Лучи солнца залили долину, безжалостно опаляя птиц, зверей и людей. Земля наполнилась звуками: заблеяли козы и овцы, пасущиеся на склонах, пастухи заиграли в свои рожки. Мир был приветлив и добр. Через несколько минут Иисус дойдет до того большого тополя слева и увидит Кану — веселую деревню, которую он так любил. Сколько раз он ходил сюда с матерью на шумные праздники, когда был еще безбородым юнцом, а Господь не наложил на него свою десницу. Сколько раз он любовался здесь девушками, приходившими танцевать под этот тополь изо всех окрестных деревень, когда земля счастливо принимала удары их ножек. Но потом ему исполнилось двадцать, он стоял здесь, задыхаясь, с розой в руке…

Он вздрогнул и снова увидел ее, Марию Магдалину. Свет и тьма всходили и опадали на ее полуприкрытой груди, луна и солнце сияли на ней…

— Оставь меня! Оставь меня! — закричал Иисус. — Я отдан Господу и иду к нему в пустыню!

Он поспешно миновал тополь, и перед его взором раскинулась Кана — плоские крыши мазанок, позолоченные разложенными на них тыквами и зерном. Девушки, свесив ноги, нанизывали на нитки красный барбарис, чтобы украсить им свои дома.

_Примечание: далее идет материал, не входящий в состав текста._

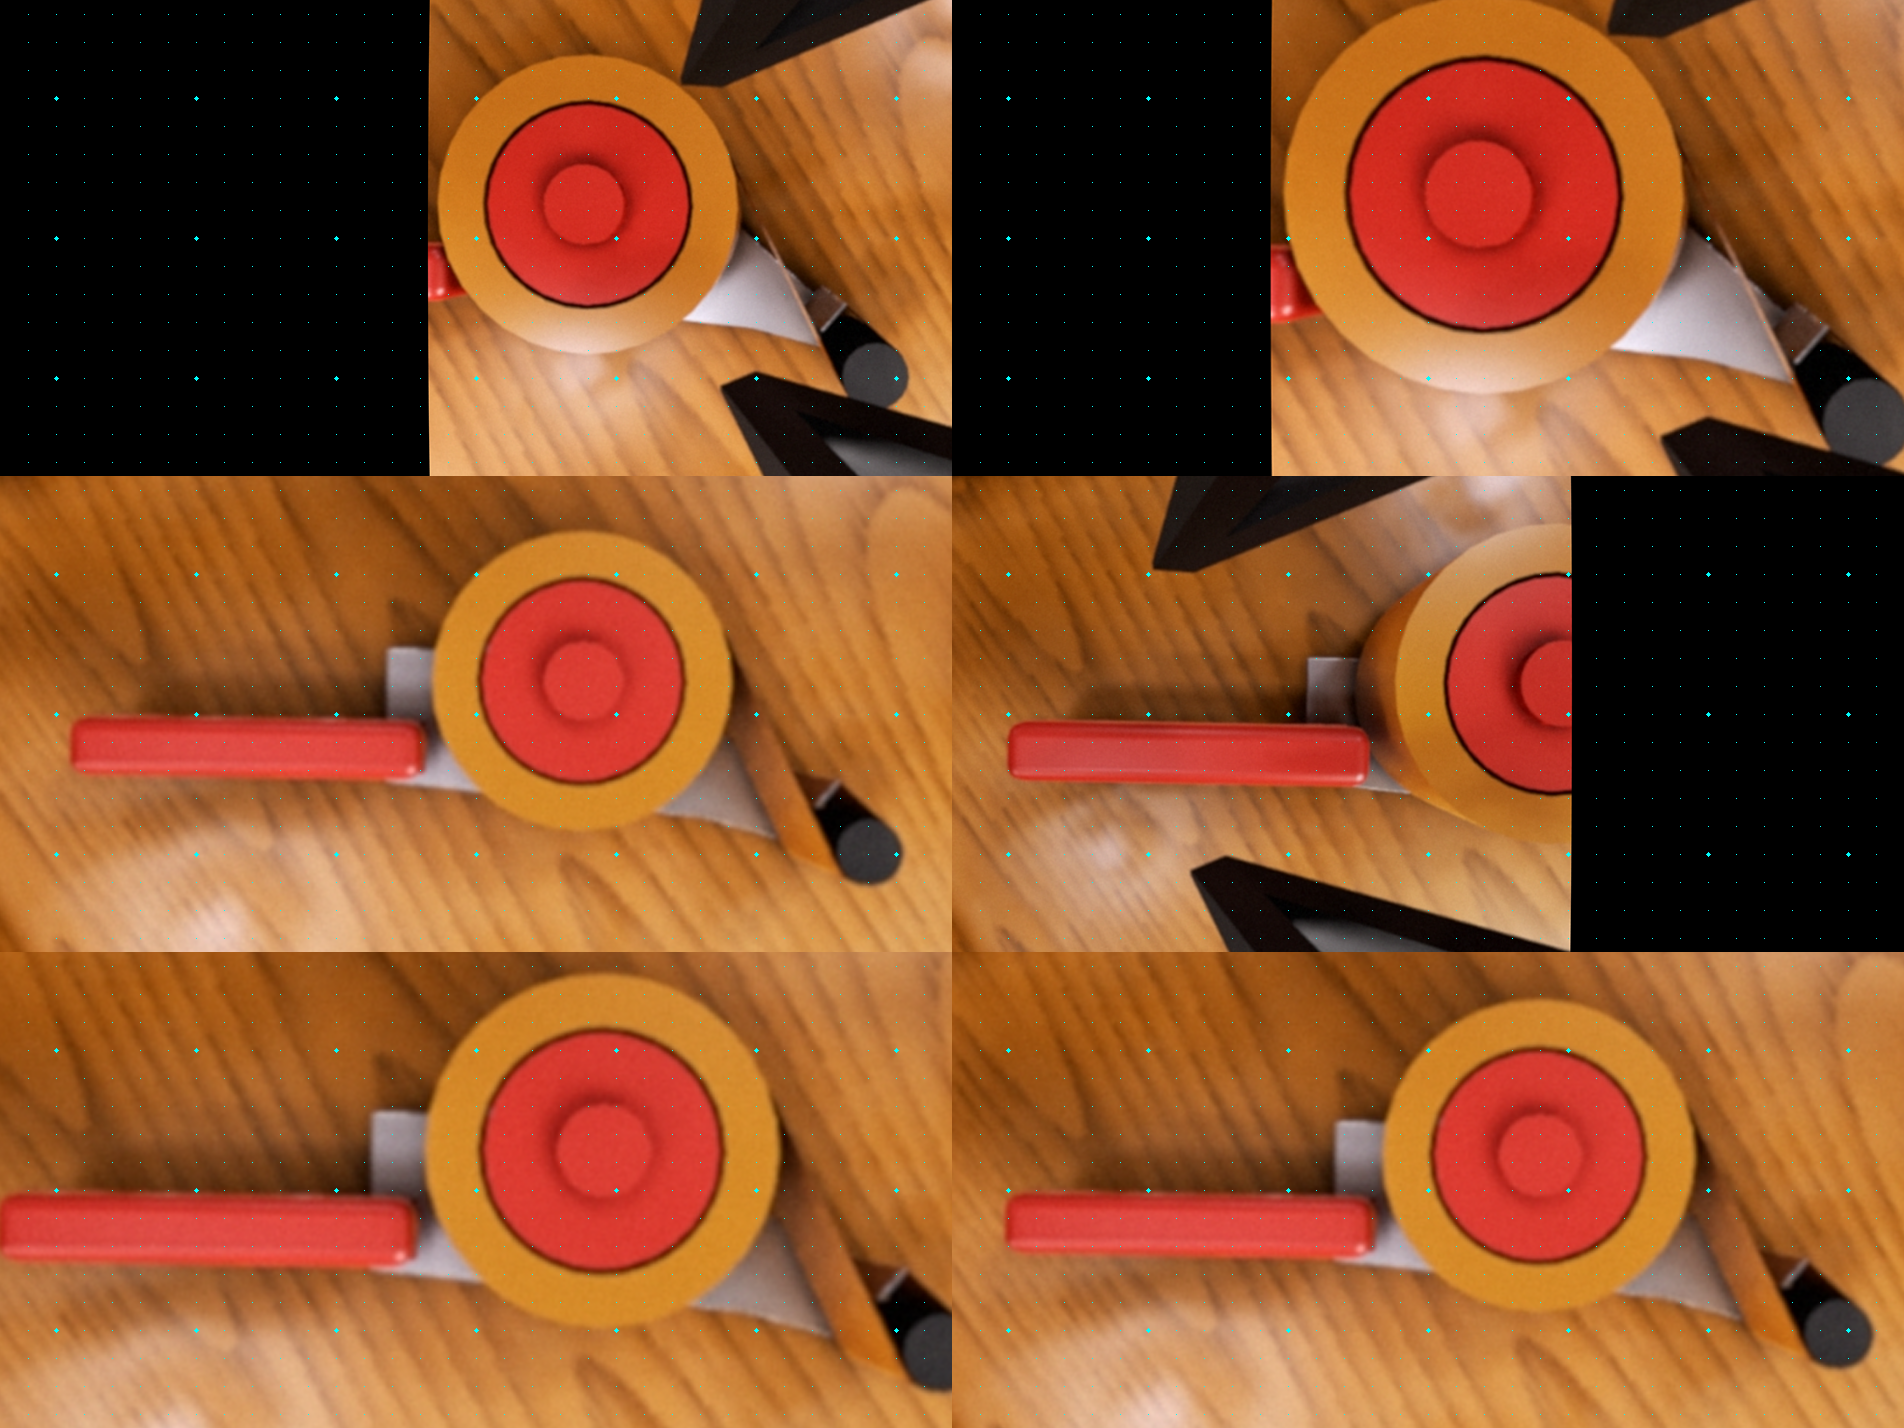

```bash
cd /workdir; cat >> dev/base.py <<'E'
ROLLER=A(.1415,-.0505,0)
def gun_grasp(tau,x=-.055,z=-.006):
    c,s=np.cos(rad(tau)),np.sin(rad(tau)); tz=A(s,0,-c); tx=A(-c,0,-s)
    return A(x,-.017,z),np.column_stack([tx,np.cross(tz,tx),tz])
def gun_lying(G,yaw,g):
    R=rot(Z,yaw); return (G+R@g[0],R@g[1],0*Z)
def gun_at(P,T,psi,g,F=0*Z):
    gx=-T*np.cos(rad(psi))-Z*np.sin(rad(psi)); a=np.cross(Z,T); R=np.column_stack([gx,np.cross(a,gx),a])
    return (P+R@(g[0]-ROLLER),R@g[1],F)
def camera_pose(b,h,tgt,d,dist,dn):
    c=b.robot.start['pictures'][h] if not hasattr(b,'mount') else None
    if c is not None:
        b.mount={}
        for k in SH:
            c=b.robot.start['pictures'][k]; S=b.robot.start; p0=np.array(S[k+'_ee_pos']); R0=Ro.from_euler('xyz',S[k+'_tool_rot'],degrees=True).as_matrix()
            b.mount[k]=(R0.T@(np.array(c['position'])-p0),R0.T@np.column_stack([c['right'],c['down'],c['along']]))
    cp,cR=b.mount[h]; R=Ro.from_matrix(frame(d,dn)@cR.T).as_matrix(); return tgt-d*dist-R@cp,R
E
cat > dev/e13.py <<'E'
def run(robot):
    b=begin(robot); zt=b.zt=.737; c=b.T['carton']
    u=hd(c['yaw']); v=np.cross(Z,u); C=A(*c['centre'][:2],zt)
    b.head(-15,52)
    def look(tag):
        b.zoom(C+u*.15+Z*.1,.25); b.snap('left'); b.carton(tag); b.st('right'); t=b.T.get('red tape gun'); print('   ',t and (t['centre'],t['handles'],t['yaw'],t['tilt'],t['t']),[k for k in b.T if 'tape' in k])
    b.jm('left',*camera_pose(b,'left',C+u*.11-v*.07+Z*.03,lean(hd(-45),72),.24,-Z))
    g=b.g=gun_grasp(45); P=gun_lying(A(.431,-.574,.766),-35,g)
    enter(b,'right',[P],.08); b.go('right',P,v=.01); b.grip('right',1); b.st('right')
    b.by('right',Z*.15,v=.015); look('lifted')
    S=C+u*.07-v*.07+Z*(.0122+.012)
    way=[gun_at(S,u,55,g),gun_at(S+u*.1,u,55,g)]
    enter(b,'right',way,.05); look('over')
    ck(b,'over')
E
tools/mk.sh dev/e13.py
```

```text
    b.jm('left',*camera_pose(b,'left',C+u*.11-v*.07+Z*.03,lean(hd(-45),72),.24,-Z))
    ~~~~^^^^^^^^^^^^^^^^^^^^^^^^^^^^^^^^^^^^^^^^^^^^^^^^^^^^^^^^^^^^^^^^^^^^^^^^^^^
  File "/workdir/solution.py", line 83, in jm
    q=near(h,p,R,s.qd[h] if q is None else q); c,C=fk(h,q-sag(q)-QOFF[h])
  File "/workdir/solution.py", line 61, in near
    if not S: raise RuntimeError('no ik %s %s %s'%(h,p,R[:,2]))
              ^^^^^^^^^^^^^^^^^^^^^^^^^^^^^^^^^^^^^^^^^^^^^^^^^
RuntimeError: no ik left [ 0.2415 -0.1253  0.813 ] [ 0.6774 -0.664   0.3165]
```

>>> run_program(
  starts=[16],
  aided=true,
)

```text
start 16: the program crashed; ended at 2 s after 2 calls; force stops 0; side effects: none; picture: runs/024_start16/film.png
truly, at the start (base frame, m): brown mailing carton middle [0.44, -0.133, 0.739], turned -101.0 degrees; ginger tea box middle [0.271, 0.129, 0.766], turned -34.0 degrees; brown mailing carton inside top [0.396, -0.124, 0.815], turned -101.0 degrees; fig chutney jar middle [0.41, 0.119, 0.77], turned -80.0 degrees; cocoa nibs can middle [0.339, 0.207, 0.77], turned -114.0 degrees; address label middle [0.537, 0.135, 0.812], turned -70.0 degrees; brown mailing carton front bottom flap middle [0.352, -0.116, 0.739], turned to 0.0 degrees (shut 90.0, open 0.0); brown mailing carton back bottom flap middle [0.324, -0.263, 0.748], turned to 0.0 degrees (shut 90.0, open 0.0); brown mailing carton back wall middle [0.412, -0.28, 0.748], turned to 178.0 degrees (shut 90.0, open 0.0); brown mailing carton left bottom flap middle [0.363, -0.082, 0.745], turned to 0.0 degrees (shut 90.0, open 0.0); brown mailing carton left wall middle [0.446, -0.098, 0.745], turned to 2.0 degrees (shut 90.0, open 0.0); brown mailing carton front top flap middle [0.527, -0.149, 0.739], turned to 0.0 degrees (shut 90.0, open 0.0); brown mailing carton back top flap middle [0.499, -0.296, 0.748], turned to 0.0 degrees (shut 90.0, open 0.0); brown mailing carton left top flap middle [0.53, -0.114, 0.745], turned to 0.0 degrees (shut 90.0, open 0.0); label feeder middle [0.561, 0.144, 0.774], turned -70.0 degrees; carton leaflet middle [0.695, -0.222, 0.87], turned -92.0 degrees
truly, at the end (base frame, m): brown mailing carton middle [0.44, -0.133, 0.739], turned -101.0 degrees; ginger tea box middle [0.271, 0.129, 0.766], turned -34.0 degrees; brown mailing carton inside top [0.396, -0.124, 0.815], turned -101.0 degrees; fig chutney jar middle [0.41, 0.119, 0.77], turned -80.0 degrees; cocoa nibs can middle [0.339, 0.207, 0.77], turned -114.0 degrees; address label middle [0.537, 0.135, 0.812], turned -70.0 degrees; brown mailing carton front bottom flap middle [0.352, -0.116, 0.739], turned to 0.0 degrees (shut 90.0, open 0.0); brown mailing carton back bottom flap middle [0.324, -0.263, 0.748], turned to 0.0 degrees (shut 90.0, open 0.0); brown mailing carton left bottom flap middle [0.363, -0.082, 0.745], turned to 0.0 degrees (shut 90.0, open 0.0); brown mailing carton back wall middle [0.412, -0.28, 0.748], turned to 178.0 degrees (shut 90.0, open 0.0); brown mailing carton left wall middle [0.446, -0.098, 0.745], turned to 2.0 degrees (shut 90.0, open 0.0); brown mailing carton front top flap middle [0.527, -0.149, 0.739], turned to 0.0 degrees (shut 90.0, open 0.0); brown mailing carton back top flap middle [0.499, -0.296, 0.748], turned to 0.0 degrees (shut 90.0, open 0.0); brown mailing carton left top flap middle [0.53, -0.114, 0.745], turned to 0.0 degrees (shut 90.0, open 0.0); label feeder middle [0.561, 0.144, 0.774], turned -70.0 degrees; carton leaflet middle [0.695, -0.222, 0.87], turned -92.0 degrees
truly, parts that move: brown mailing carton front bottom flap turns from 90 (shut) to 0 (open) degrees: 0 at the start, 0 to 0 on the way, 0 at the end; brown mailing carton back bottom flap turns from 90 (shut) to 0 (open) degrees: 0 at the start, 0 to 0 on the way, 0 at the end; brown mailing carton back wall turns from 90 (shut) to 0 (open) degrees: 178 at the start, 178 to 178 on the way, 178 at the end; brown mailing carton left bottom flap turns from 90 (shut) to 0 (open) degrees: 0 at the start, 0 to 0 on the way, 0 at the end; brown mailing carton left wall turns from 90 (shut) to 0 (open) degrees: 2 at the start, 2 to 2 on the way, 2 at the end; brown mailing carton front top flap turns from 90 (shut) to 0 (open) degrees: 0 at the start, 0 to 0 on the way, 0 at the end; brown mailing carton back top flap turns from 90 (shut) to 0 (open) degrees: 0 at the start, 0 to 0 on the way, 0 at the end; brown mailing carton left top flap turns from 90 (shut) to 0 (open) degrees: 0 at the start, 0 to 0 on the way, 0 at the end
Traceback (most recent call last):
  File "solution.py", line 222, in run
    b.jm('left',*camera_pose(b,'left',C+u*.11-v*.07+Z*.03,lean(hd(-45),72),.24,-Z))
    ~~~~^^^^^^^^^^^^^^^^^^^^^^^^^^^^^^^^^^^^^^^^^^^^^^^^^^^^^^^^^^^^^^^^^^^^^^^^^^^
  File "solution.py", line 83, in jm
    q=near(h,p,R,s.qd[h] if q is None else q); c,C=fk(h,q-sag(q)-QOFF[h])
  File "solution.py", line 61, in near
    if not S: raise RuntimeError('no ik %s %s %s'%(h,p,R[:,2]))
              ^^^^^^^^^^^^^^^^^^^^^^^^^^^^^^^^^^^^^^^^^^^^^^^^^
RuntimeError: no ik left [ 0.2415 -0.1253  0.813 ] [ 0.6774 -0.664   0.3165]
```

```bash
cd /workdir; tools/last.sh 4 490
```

Опустив глаза, Иисус опрометью бросился мимо этой ловушки, расставленной сатаной. Он не хотел никого видеть или быть кем-то увиденным. Босые ноги за его спиной теперь гулко шлепали по булыжникам — преследователь тоже прибавил шагу.

Солнце поднималось все выше, теперь оно заливало уже всю землю. Весело распевая, жнецы махали серпами: пригоршни превращались в охапки, охапки — в скирды. Поспешно минуя их, сын Марии желал им доброго урожая:

— Да будет в каждом колосе столько зерна, чтобы достало на мешок!

Кана скрылась за рощами олив. Тени прижались к самым корням деревьев — близился полдень. Думая лишь о Господе, сын Марии наслаждался всем, что его окружало, и вдруг почувствовал запах свежеиспеченного хлеба. И тут же ощутил голод, а ощутив, преисполнился несказанной радости — никогда в жизни он не испытывал такого благословенного желания вкусить хлеба!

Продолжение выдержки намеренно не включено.